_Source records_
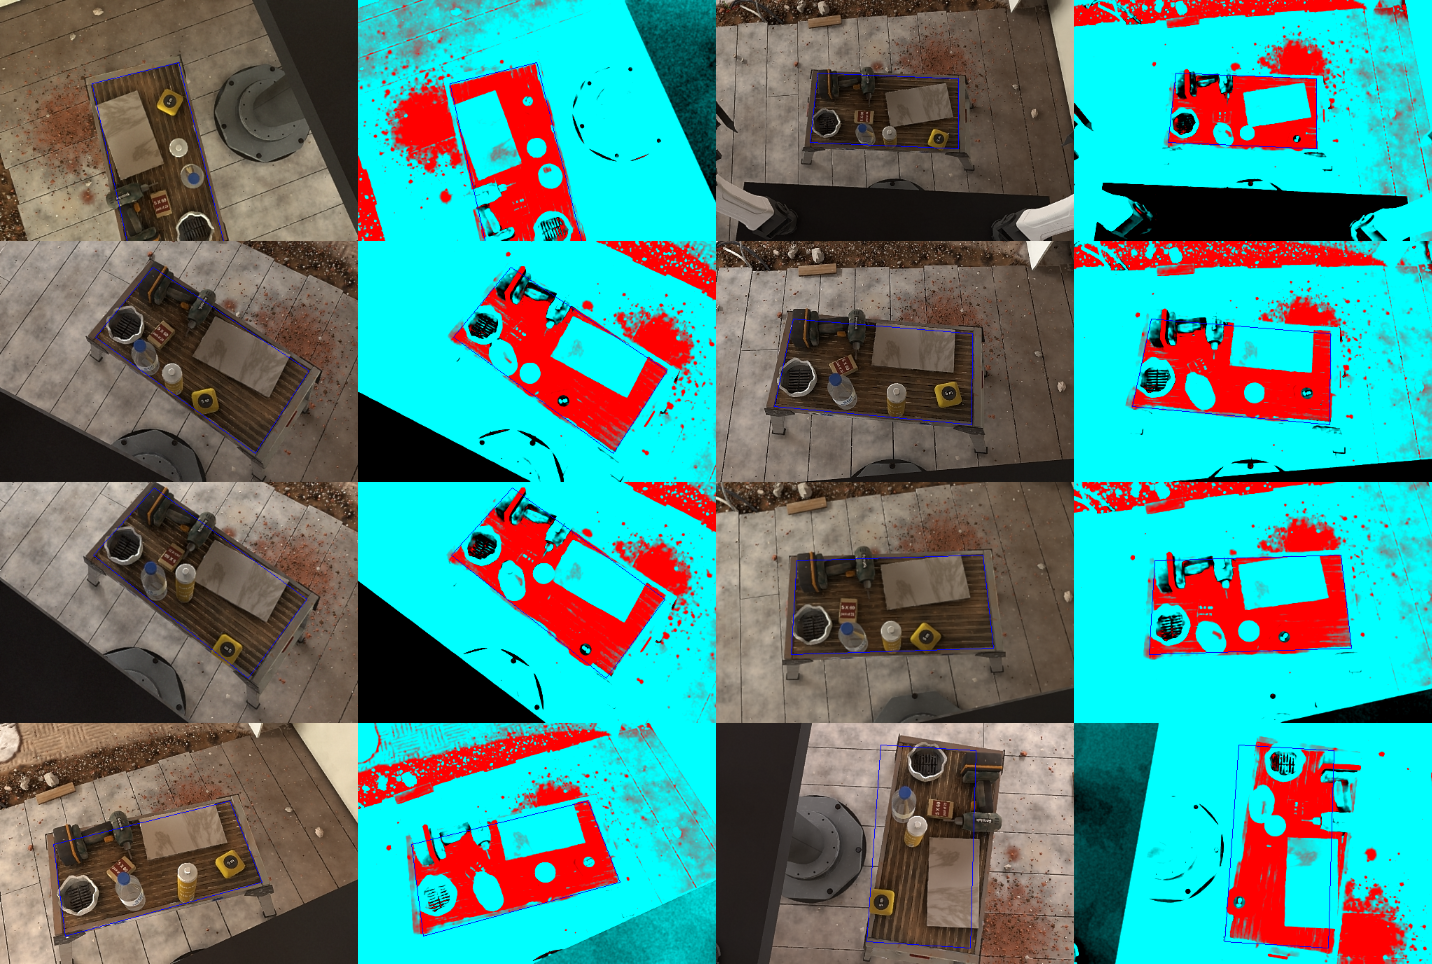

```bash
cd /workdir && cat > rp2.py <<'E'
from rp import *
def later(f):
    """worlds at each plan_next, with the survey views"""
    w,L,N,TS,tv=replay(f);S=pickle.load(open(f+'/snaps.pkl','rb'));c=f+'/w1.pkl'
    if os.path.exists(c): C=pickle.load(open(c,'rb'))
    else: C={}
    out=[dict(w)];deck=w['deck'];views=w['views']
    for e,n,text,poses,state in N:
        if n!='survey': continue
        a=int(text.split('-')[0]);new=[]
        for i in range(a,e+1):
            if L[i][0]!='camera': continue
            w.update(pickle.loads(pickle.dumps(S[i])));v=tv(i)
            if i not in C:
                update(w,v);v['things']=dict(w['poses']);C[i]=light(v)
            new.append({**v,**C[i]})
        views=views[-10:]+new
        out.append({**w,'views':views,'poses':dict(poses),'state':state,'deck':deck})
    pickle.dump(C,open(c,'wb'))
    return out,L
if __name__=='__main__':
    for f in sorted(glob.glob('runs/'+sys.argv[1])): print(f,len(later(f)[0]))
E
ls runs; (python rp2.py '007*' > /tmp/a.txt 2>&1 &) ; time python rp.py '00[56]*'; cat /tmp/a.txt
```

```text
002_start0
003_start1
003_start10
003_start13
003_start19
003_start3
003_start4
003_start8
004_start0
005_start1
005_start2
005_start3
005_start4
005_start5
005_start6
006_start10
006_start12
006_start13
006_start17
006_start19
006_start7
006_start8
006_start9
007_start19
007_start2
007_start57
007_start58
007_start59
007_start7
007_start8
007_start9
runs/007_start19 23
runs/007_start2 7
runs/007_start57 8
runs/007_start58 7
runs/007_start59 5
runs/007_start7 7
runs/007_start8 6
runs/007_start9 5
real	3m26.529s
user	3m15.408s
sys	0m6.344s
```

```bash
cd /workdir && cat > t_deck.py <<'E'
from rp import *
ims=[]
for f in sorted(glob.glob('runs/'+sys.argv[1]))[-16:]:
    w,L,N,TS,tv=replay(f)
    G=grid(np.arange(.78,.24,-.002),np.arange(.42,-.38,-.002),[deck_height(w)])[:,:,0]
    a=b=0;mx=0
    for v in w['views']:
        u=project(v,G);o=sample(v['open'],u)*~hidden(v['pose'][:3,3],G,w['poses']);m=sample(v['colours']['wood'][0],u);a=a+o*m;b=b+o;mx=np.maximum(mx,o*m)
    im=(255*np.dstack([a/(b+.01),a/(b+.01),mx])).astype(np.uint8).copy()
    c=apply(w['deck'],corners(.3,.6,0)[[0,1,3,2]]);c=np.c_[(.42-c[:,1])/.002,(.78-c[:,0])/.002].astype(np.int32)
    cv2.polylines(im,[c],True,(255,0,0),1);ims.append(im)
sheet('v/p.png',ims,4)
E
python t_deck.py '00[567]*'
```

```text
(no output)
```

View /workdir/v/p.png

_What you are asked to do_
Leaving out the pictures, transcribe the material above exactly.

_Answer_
```bash
cd /workdir && cat > rp2.py <<'E'
from rp import *
def later(f):
    """worlds at each plan_next, with the survey views"""
    w,L,N,TS,tv=replay(f);S=pickle.load(open(f+'/snaps.pkl','rb'));c=f+'/w1.pkl'
    if os.path.exists(c): C=pickle.load(open(c,'rb'))
    else: C={}
    out=[dict(w)];deck=w['deck'];views=w['views']
    for e,n,text,poses,state in N:
        if n!='survey': continue
        a=int(text.split('-')[0]);new=[]
        for i in range(a,e+1):
            if L[i][0]!='camera': continue
            w.update(pickle.loads(pickle.dumps(S[i])));v=tv(i)
            if i not in C:
                update(w,v);v['things']=dict(w['poses']);C[i]=light(v)
            new.append({**v,**C[i]})
        views=views[-10:]+new
        out.append({**w,'views':views,'poses':dict(poses),'state':state,'deck':deck})
    pickle.dump(C,open(c,'wb'))
    return out,L
if __name__=='__main__':
    for f in sorted(glob.glob('runs/'+sys.argv[1])): print(f,len(later(f)[0]))
E
ls runs; (python rp2.py '007*' > /tmp/a.txt 2>&1 &) ; time python rp.py '00[56]*'; cat /tmp/a.txt
```

```text
002_start0
003_start1
003_start10
003_start13
003_start19
003_start3
003_start4
003_start8
004_start0
005_start1
005_start2
005_start3
005_start4
005_start5
005_start6
006_start10
006_start12
006_start13
006_start17
006_start19
006_start7
006_start8
006_start9
007_start19
007_start2
007_start57
007_start58
007_start59
007_start7
007_start8
007_start9
runs/007_start19 23
runs/007_start2 7
runs/007_start57 8
runs/007_start58 7
runs/007_start59 5
runs/007_start7 7
runs/007_start8 6
runs/007_start9 5
real	3m26.529s
user	3m15.408s
sys	0m6.344s
```

```bash
cd /workdir && cat > t_deck.py <<'E'
from rp import *
ims=[]
for f in sorted(glob.glob('runs/'+sys.argv[1]))[-16:]:
    w,L,N,TS,tv=replay(f)
    G=grid(np.arange(.78,.24,-.002),np.arange(.42,-.38,-.002),[deck_height(w)])[:,:,0]
    a=b=0;mx=0
    for v in w['views']:
        u=project(v,G);o=sample(v['open'],u)*~hidden(v['pose'][:3,3],G,w['poses']);m=sample(v['colours']['wood'][0],u);a=a+o*m;b=b+o;mx=np.maximum(mx,o*m)
    im=(255*np.dstack([a/(b+.01),a/(b+.01),mx])).astype(np.uint8).copy()
    c=apply(w['deck'],corners(.3,.6,0)[[0,1,3,2]]);c=np.c_[(.42-c[:,1])/.002,(.78-c[:,0])/.002].astype(np.int32)
    cv2.polylines(im,[c],True,(255,0,0),1);ims.append(im)
sheet('v/p.png',ims,4)
E
python t_deck.py '00[567]*'
```

```text
(no output)
```

View /workdir/v/p.png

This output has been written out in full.